Lambchop – Aw Cmon / No You Cmon
Nashville collective Lambchop are no stranger to difficult concept albums. Their much-admired 2000 release Nixon, near as anyone can tell, wasn’t actually about Nixon, and their latest, the heavily instrumental pair of simultaneously released albums Aw Cmon and No You Cmon, has its origins in a score that frontman Kurt Wagner composed to accompany F.W. Murnau’s silent film, Sunrise. Appropriately, these releases feel like an indie auteur’s skewered, offsides view of what a silent film soundtrack might be like; it’s vague and arch, minimalist even in its larger moments.
While the discs are intended as a sort of Double Fantasy call-and-response-type concept album, neither bears much obvious relation to each other thematically, though musically they’re decidedly of a piece. Both mix low-key instrumentals with even lower-key ballads, with lots of guitars, loungey pianos, ineffably lovely string passages and passing nods to jazz and rock thrown in. The band’s previous inclinations toward both alt-soul and countrypolitan have been tamped down dramatically; even the more lush orchestral tracks feel muted.
The two discs eventually begin to take on lives of their own. Aw Cmon is more depressing; No You Cmon is more lively, though this isn’t saying a lot. And while the discs ultimately prove to be more complicated than might have seemed on first listen, they’re chillier, too, both accomplished and remote at the same time.

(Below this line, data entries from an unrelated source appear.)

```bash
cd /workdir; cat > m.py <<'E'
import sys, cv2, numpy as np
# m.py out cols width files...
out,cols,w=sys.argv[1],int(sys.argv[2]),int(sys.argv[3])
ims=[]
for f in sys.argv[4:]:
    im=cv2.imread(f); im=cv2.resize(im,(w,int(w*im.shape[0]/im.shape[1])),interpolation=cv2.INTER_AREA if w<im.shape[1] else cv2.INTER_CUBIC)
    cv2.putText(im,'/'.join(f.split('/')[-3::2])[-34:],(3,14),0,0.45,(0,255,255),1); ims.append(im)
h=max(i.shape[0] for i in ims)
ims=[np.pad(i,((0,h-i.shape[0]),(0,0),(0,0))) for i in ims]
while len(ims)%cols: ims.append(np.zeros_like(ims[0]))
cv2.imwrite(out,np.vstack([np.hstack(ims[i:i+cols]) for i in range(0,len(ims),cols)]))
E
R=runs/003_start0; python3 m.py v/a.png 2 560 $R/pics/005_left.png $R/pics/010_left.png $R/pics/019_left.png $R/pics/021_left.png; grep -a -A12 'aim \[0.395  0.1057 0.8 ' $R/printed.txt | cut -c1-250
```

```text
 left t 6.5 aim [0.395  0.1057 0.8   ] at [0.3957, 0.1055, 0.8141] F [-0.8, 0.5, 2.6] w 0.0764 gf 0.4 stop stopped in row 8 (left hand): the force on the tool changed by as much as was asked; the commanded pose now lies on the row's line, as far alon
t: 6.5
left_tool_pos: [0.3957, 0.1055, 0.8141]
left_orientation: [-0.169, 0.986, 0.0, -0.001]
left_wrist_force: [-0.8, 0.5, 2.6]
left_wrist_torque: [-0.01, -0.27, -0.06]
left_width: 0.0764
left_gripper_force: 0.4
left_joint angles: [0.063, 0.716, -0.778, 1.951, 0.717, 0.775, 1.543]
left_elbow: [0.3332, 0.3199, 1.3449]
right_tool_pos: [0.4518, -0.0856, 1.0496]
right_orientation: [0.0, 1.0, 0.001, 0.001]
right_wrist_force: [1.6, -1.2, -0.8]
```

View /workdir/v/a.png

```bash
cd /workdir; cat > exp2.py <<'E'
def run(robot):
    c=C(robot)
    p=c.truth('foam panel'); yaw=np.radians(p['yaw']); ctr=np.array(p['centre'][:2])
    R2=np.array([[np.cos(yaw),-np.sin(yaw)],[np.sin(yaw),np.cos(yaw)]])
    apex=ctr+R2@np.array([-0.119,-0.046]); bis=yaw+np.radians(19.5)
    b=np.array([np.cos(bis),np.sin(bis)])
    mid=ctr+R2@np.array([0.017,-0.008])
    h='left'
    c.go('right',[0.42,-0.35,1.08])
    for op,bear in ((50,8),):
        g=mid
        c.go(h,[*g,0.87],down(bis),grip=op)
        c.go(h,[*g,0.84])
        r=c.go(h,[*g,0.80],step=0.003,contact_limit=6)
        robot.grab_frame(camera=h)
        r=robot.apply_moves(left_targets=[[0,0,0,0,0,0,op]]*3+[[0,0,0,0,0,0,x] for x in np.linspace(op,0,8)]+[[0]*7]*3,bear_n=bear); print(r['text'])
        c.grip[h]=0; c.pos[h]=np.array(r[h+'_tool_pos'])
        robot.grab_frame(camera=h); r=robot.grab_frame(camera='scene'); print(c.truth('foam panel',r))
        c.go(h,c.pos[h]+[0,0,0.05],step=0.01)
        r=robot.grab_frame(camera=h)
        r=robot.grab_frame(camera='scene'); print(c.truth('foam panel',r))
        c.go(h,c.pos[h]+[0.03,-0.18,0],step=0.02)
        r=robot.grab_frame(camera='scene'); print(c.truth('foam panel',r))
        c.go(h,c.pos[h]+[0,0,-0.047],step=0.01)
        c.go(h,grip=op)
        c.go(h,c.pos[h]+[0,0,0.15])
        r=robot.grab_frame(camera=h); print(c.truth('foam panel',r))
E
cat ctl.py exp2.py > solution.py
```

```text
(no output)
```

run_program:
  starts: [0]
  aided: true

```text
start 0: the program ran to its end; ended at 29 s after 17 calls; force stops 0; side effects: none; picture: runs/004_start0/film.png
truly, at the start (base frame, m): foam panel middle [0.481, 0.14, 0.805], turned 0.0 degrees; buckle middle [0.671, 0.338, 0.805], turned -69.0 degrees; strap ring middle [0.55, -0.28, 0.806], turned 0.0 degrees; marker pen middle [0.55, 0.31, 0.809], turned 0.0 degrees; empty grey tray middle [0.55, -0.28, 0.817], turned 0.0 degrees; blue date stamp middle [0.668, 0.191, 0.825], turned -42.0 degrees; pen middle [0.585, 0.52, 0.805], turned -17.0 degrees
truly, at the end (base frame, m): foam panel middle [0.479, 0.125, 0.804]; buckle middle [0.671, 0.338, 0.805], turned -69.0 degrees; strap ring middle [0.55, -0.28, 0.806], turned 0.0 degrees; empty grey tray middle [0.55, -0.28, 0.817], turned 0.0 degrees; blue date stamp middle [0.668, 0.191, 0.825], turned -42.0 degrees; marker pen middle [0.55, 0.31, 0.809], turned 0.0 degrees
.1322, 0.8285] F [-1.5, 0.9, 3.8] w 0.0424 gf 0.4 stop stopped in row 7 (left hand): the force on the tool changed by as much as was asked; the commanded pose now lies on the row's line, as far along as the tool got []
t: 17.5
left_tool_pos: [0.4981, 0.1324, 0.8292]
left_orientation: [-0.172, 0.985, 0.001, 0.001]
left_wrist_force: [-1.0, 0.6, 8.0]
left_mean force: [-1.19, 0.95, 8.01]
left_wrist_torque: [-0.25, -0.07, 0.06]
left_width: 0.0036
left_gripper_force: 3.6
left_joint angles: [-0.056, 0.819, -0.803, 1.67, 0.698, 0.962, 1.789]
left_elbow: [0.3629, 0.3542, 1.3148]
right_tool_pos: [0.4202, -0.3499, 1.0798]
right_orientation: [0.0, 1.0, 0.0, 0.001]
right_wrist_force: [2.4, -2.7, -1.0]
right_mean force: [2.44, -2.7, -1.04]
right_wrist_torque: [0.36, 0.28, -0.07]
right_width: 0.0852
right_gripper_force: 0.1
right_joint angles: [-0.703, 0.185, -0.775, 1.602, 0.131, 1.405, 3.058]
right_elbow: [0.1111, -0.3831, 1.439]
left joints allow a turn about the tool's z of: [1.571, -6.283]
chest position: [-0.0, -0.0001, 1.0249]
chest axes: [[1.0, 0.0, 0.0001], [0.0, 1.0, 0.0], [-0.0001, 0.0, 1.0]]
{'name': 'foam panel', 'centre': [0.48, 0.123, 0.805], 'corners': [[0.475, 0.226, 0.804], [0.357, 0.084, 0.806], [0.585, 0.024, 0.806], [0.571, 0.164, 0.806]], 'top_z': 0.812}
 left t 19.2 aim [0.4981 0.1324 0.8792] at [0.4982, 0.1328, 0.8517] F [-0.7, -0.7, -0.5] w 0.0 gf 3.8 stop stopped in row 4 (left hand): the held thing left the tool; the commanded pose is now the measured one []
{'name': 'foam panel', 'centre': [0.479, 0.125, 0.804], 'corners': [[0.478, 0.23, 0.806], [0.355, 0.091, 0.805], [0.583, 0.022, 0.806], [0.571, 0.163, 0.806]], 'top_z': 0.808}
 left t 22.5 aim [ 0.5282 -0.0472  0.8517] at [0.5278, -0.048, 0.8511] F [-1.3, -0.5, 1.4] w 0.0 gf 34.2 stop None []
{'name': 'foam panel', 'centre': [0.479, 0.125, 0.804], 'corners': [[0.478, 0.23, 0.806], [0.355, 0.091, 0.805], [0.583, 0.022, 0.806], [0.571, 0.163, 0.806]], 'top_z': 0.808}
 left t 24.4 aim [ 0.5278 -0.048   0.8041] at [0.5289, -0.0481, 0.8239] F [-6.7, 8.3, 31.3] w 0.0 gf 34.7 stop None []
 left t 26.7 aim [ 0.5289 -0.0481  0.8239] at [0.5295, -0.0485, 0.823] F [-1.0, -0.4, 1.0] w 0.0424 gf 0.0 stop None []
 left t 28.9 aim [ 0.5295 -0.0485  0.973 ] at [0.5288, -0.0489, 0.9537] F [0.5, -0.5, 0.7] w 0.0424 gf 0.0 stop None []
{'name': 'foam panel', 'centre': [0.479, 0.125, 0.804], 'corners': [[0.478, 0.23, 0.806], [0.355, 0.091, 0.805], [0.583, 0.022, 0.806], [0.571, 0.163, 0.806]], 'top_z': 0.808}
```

For such an admirably ambitious outing, Aw Cmon and No You Cmon are oddly uneventful, though there are exceptions. The instrumental track “Timothy B. Schmidt” is probably the first-ever shoutout to the erstwhile Eagles bassist; both “Action Figure” and “Under A Dream Of A Lie” are simple and lovely; and the pleasantly creepy “The Gusher” sounds like the old “Mary Tyler Moore Show” theme (“Who can turn the world on with her smile?”) reinvented by the Tindersticks.